Micromechanical damage model for brittle materials under dynamic uniaxial compressive loading

Authors

1 Rock Mechanics PhD Candidate, Dept. of Mining and Metallurgical Engineering, Amirkabir University

2 Assistant Professor, Dept. of Mining and Metallurgical Engineering, Amirkabir University

Abstract

In last decades, phenomenological constitutive damage models were used by many researchers to study for brittle failure of rock materials. Most phenomenological constitutive damage models utilize the irreversible thermodynamic principles to take into account the damage processes in brittle rock materials.  Since this type of damage model do not consider the actual physical phenomena in the damage process, the micromechanical damage models are often used to consider the actual physical mechanisms in micro-scales specially in nucleation  and propagation of wing-cracks from pre-existing flaws tips. Frictional sliding on closed micro-cracks surfaces leads to inelastic deformation and wing-cracks nucleation from flaw tips. Because of the different distribution of size and orientation of microflows in the rock materials, under dynamical loading, all of the pre-existing micro-flaws in the rock are activated and propagated. The interaction of micro-cracks with other and coalescence of these micro-cracks play a key role in accumulation of damage and macro-scale fracture plane formation in the rock. The various homogenization schemes e.g. Mori-Tanaka, Self-consistent and Ponte-Castandea were applied for calculation of equivalent mechanical parameters of materials.
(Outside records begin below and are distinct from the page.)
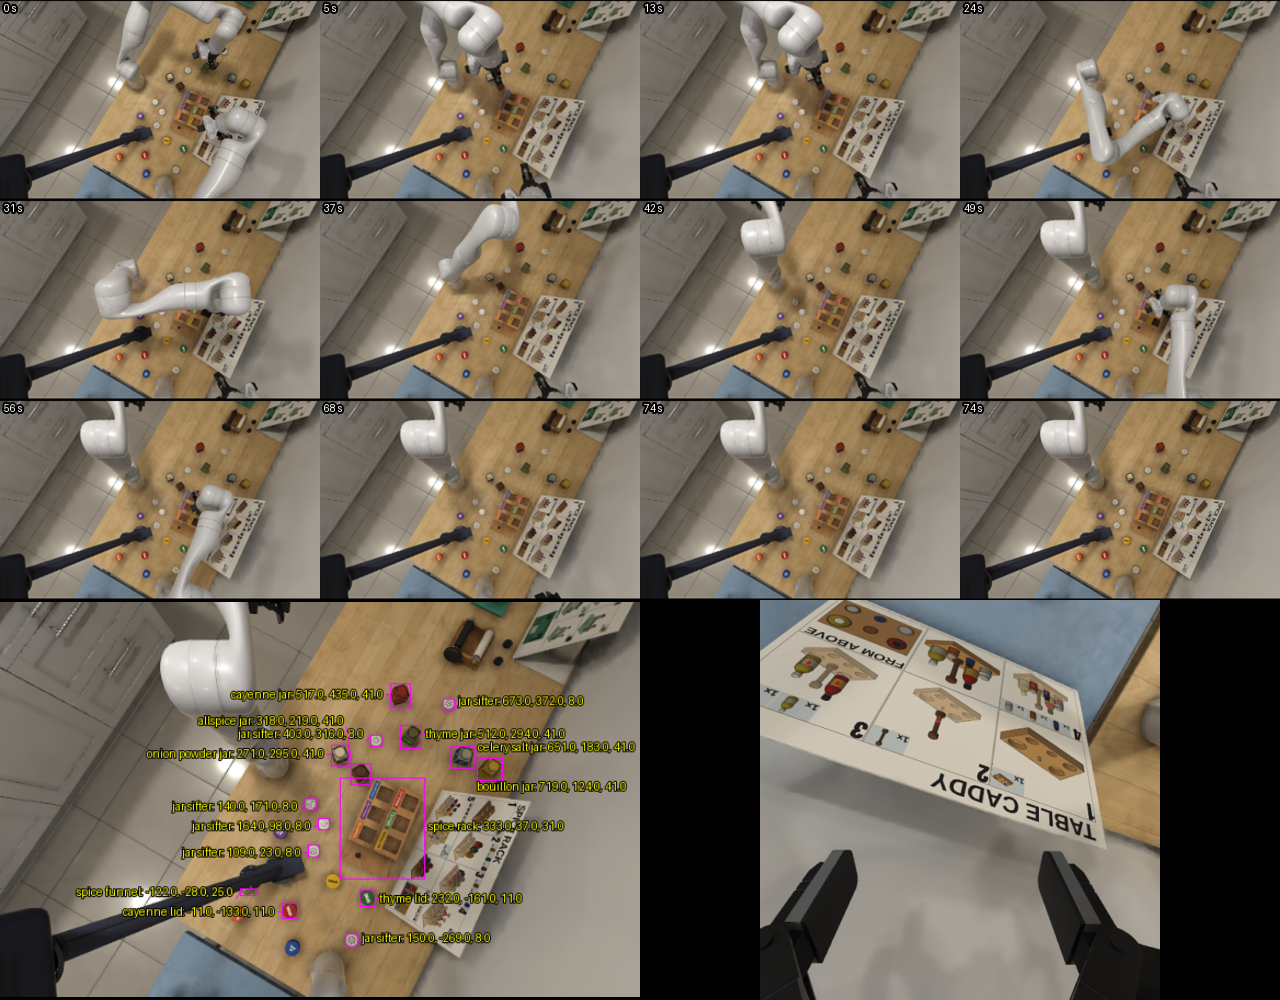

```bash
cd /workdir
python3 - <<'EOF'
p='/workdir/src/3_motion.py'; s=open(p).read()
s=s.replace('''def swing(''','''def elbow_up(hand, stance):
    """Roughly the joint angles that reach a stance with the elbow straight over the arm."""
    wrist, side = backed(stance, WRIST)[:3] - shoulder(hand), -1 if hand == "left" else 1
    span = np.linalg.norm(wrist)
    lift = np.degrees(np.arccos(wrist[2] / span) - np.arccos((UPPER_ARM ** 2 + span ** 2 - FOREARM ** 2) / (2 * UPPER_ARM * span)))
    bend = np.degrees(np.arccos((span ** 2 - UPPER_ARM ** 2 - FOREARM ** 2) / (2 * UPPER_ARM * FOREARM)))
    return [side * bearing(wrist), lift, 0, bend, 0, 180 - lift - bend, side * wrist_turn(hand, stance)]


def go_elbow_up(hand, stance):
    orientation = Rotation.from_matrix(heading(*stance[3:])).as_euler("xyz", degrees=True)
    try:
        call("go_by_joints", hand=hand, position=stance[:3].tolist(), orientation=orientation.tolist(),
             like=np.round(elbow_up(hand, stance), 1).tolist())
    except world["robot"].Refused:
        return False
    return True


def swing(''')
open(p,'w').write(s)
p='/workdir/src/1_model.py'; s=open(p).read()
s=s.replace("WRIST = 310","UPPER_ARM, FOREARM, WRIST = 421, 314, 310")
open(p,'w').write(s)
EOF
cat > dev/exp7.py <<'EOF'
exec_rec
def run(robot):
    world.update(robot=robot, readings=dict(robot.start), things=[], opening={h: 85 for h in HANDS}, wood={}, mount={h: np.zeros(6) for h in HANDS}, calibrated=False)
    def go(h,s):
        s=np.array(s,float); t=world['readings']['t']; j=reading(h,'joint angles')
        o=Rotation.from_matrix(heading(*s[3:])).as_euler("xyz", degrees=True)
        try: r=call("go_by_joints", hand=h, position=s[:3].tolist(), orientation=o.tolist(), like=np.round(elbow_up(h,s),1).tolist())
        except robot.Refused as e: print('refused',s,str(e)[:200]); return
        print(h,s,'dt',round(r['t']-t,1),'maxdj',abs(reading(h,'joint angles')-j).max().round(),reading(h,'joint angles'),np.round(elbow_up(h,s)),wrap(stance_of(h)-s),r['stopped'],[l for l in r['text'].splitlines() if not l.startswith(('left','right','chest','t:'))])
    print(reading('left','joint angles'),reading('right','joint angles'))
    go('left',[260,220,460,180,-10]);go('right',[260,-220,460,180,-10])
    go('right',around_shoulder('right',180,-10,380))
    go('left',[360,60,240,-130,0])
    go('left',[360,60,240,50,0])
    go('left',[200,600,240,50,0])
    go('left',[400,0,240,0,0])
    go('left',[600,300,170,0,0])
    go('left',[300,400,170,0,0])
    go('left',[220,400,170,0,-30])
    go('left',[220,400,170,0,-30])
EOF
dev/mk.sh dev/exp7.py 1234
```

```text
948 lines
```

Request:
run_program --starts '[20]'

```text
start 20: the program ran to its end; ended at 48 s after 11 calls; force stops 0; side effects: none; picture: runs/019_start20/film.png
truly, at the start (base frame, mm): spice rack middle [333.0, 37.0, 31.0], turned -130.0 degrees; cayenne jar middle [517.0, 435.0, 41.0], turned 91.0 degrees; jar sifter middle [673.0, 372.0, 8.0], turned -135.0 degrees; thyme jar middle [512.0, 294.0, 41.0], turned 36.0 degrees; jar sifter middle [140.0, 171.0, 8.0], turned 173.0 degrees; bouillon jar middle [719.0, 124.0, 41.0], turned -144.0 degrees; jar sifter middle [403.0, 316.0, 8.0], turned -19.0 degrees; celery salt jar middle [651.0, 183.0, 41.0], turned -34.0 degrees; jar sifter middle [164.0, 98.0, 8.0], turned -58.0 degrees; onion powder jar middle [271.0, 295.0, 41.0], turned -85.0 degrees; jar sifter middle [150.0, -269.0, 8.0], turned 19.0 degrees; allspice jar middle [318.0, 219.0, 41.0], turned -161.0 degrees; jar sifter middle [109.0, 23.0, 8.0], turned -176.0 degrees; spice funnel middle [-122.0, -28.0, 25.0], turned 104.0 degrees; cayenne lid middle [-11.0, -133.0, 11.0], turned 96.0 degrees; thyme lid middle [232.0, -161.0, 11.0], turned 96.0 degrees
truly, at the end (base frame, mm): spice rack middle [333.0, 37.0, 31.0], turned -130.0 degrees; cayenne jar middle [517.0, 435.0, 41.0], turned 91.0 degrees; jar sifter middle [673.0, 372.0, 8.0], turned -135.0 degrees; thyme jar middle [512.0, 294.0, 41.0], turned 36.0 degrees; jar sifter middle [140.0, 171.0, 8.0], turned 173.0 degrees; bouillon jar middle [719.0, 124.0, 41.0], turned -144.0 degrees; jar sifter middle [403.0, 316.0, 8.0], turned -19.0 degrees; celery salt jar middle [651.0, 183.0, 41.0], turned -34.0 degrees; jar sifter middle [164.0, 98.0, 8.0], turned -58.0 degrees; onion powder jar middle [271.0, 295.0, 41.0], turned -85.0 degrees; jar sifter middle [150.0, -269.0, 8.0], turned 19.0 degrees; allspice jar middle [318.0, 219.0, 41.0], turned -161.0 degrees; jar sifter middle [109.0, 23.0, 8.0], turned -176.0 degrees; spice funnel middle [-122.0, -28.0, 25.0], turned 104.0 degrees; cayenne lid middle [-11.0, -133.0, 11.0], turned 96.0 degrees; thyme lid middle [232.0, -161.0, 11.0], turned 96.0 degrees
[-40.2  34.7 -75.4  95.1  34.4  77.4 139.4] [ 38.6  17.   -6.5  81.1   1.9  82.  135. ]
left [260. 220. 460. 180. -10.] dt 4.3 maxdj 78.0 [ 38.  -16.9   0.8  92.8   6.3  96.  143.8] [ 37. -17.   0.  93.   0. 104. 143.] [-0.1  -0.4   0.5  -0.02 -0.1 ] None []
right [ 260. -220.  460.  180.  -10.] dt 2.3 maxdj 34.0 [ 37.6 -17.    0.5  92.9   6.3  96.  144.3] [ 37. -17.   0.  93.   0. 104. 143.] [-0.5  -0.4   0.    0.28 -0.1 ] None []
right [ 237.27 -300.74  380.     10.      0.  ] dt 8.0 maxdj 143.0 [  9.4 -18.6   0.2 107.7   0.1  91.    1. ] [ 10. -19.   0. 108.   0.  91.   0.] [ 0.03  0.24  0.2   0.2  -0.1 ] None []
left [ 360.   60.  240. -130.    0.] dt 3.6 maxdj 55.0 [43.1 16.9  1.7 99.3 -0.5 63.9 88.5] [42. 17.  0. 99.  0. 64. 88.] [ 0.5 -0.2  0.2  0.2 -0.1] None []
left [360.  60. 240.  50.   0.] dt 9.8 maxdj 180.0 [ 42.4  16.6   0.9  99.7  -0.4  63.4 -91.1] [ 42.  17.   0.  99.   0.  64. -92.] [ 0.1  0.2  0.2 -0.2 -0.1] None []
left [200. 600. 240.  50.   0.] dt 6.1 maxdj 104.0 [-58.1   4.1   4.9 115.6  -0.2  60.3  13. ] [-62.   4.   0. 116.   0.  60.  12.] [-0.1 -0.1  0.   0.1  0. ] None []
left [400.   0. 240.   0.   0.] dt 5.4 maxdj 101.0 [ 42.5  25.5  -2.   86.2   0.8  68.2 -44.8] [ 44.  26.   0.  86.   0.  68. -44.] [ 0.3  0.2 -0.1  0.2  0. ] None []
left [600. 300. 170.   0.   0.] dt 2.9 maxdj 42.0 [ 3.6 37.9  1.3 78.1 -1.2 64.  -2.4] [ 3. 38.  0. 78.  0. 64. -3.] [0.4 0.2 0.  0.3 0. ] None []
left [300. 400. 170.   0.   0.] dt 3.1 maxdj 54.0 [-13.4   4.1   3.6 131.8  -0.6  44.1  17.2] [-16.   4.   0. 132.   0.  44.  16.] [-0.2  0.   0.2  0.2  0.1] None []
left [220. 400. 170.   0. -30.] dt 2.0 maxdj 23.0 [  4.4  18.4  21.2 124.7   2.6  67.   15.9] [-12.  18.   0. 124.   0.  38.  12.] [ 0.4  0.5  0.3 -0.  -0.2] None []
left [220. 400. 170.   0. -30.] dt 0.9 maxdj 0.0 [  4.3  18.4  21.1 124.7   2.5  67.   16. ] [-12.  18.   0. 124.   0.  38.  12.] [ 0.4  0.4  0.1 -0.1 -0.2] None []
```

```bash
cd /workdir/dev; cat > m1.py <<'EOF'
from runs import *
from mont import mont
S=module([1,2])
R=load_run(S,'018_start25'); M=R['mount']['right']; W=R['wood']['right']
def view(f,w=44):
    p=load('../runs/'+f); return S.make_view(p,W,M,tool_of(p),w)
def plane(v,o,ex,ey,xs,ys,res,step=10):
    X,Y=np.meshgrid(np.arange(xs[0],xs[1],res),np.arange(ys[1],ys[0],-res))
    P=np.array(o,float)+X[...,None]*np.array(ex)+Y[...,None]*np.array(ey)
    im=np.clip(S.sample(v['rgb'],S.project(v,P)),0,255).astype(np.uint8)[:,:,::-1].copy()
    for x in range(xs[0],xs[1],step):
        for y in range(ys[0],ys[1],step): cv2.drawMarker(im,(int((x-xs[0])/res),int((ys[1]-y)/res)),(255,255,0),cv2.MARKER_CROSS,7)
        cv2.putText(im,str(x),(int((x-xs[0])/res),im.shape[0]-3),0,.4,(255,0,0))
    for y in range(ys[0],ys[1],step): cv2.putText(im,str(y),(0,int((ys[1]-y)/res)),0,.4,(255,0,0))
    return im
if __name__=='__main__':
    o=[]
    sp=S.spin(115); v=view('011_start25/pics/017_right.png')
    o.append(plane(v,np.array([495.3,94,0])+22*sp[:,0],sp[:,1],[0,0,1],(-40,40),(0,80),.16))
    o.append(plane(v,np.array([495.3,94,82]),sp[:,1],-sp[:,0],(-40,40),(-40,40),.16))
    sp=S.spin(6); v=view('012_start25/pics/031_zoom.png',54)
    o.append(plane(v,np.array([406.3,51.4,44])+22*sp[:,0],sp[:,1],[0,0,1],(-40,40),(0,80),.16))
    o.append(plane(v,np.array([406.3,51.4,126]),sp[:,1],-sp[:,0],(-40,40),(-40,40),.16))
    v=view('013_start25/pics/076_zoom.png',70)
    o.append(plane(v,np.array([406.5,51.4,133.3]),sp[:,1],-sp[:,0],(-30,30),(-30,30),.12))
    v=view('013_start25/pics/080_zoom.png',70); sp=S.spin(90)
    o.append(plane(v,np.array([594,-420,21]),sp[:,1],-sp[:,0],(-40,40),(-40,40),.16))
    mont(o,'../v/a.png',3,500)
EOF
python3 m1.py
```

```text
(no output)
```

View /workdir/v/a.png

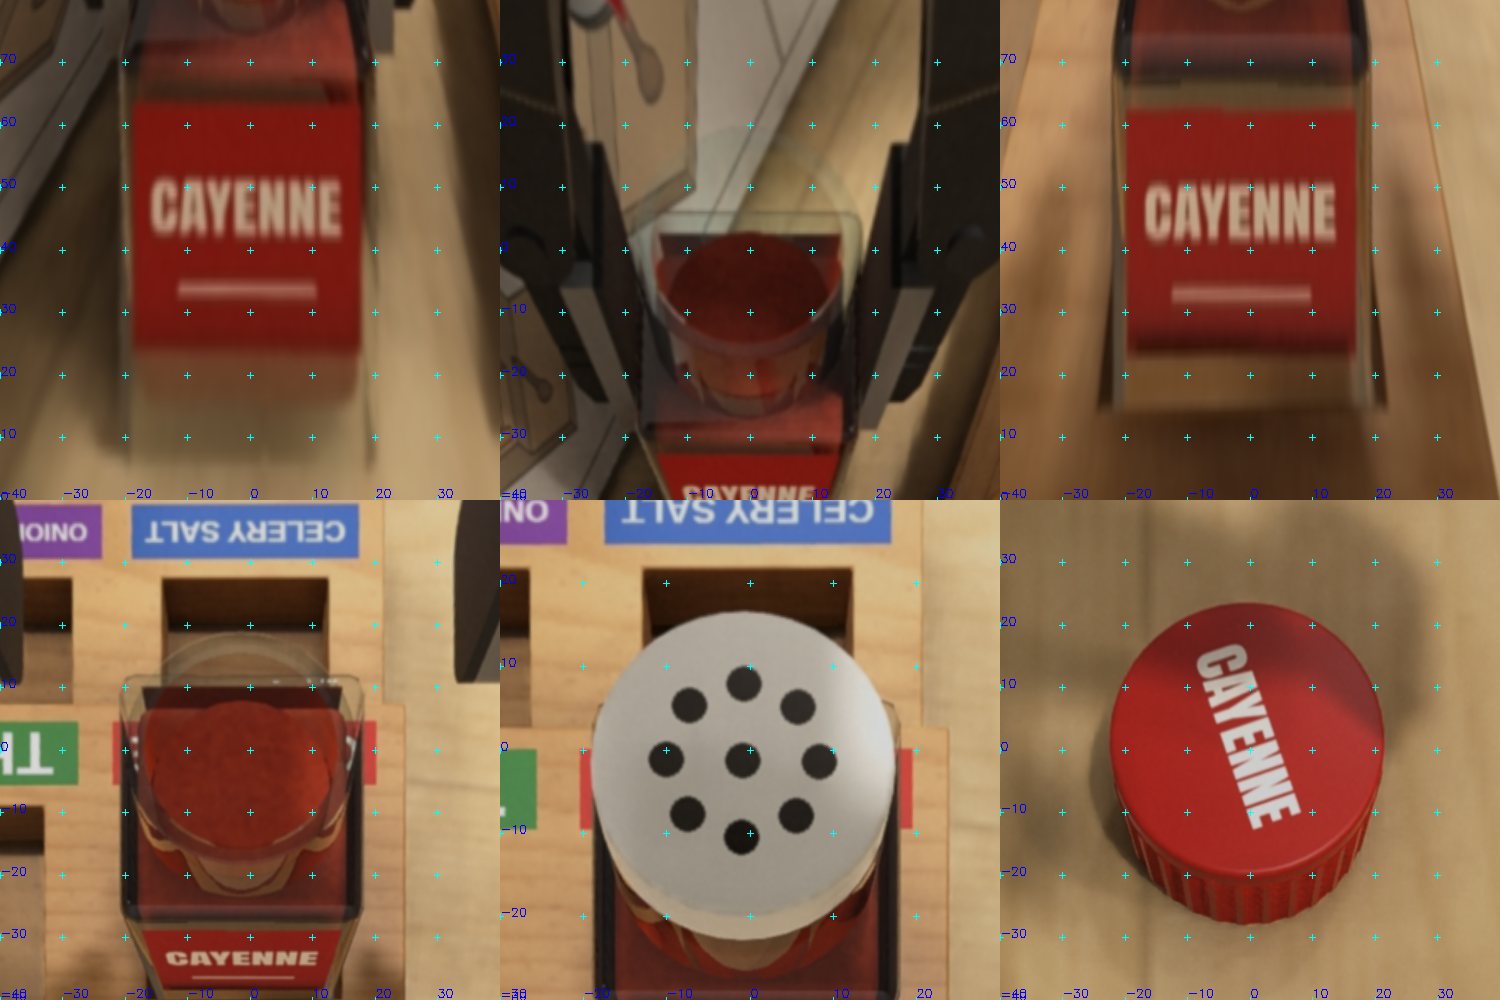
In this study, the Self-consistent scheme (SCS) was used for homogenization of rock sample under uniaxial dynamic compressive loading. The developed model was programmed and used as a separate and new constitutive model in the commercial finite difference software (FLAC).The dynamic compressive test of a brittle rock was simulated numerically and the stress-strain curves under dynamic loading were simulated and compared with one another. The proposed model predicts a macroscopic stress-strain relation and a peak stress (the materials compressive strength) with an associated transition strain rate beyond which the compressive strength of the material becomes highly strain rate sensitive. The results also show that as the strain rate increases, the peak strength increases and the damage evolution becomes slower.